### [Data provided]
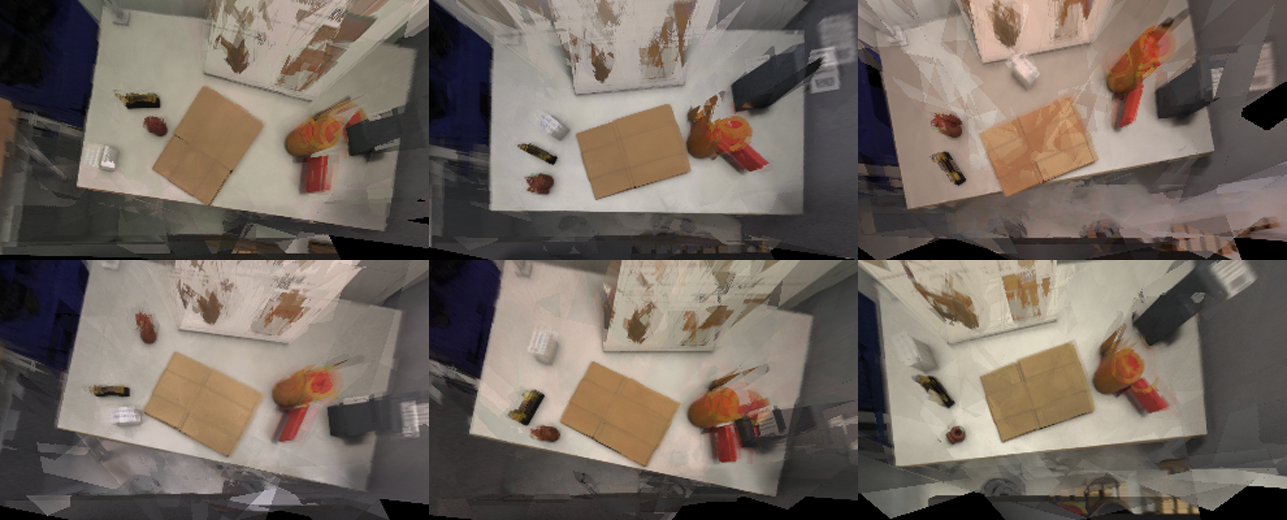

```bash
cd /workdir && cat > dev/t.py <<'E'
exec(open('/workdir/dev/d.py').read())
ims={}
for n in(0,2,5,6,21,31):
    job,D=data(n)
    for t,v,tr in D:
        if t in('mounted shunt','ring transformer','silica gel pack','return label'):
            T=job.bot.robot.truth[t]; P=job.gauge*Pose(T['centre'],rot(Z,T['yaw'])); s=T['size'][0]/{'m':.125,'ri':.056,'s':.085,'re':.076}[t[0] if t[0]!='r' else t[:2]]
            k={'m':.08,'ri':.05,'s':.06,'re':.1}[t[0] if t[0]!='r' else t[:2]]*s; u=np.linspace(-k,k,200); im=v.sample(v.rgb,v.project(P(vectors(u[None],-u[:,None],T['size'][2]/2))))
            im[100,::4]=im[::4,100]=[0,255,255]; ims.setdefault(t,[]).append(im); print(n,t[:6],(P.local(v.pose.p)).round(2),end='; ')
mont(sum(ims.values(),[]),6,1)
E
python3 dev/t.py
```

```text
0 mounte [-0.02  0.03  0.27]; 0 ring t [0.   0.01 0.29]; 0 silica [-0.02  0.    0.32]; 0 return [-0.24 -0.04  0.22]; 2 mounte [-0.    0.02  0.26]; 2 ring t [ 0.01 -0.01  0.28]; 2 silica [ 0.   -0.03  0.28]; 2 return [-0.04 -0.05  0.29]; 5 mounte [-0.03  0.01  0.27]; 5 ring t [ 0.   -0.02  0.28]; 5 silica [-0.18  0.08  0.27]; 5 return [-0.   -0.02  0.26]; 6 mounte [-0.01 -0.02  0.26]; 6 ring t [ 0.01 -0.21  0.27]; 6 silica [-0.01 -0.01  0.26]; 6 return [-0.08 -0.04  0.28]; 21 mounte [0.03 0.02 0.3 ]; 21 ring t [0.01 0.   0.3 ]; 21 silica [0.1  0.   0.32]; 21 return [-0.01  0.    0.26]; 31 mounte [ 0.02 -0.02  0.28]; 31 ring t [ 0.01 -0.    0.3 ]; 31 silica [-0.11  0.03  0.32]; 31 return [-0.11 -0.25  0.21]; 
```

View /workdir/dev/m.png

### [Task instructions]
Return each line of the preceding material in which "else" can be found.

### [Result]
            T=job.bot.robot.truth[t]; P=job.gauge*Pose(T['centre'],rot(Z,T['yaw'])); s=T['size'][0]/{'m':.125,'ri':.056,'s':.085,'re':.076}[t[0] if t[0]!='r' else t[:2]]
            k={'m':.08,'ri':.05,'s':.06,'re':.1}[t[0] if t[0]!='r' else t[:2]]*s; u=np.linspace(-k,k,200); im=v.sample(v.rgb,v.project(P(vectors(u[None],-u[:,None],T['size'][2]/2))))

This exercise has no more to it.